Ontario MPP
- In office November 22, 1951 – October 16, 1967
- Preceded by: Gordon Bennett Ellis
- Succeeded by: Dick Ruston
- Constituency: Essex North

22nd Mayor of Windsor
- In office 1941–1954
- Preceded by: David Croll
- Succeeded by: Thomas Brophey

Personal details
- Born: November 30, 1906 Sandwich, Ontario, Canada
- Died: December 13, 1981 (aged 75) Toronto, Ontario, Canada
- Party: Ontario Liberal Party

= Arthur Reaume =

Canadian politician (1906–1981)

Arthur John Reaume (November 30, 1906 – December 13, 1981) was a Canadian politician.

==Background==
Reaume was born at Sandwich, Ontario, in 1906.

==Politics==
He was elected to the town council of Sandwich in 1930 and became mayor of Sandwich in 1933. He sat on Windsor city council after Sandwich became part of Windsor. Reaume succeeded David Croll as Windsor mayor in 1941, becoming the 22nd mayor of the city, and was reelected in 1948. In the municipal election of 1950, it appeared that Thomas Brophey had defeated Reaume by 38 votes but, after a recount, Reaume was declared the winner by 16 votes and served until 1954. Reaume is also Windsor's longest-serving mayor, at 13 years.

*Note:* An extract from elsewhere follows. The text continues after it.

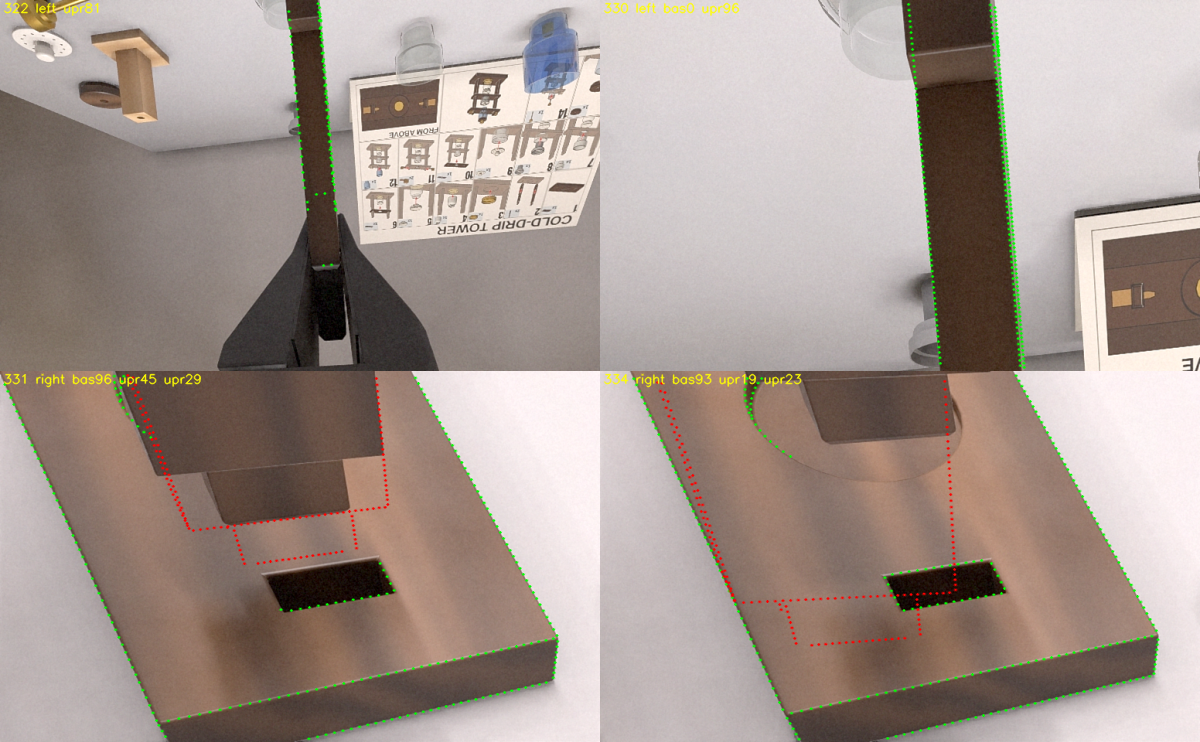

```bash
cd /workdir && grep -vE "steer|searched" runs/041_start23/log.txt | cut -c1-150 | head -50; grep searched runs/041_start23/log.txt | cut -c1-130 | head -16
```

He ran as a candidate for the Progressive Conservative Party of Ontario in the 1943 election but was defeated by the CCF. He broke with the Conservatives when he supported UAW workers at Ford in their fight for the Rand formula.

In the 1945 and 1948 elections, he ran as a Liberal-Labour candidate, but lost on both attempts. He was elected to the Legislative Assembly of Ontario as a Liberal Member of Provincial Parliament (MPP) in the 1951 election. He remained in office until the 1967 election.

A pro-labour but otherwise conservative politician, he ran in the 1958 Ontario Liberal leadership convention but won only 32 votes and was eliminated on the first ballot along with Liberal-Labour MPP Albert Wren. Reaume withdrew after the first ballot and threw his support to John Wintermeyer who came from behind to win on the third ballot. Reaume and Wren had both been expelled from the Liberal caucus in 1957 for attacking the leadership of Farquhar Oliver but Reaume was readmitted after apologising.

He died at a Toronto hospital in 1981.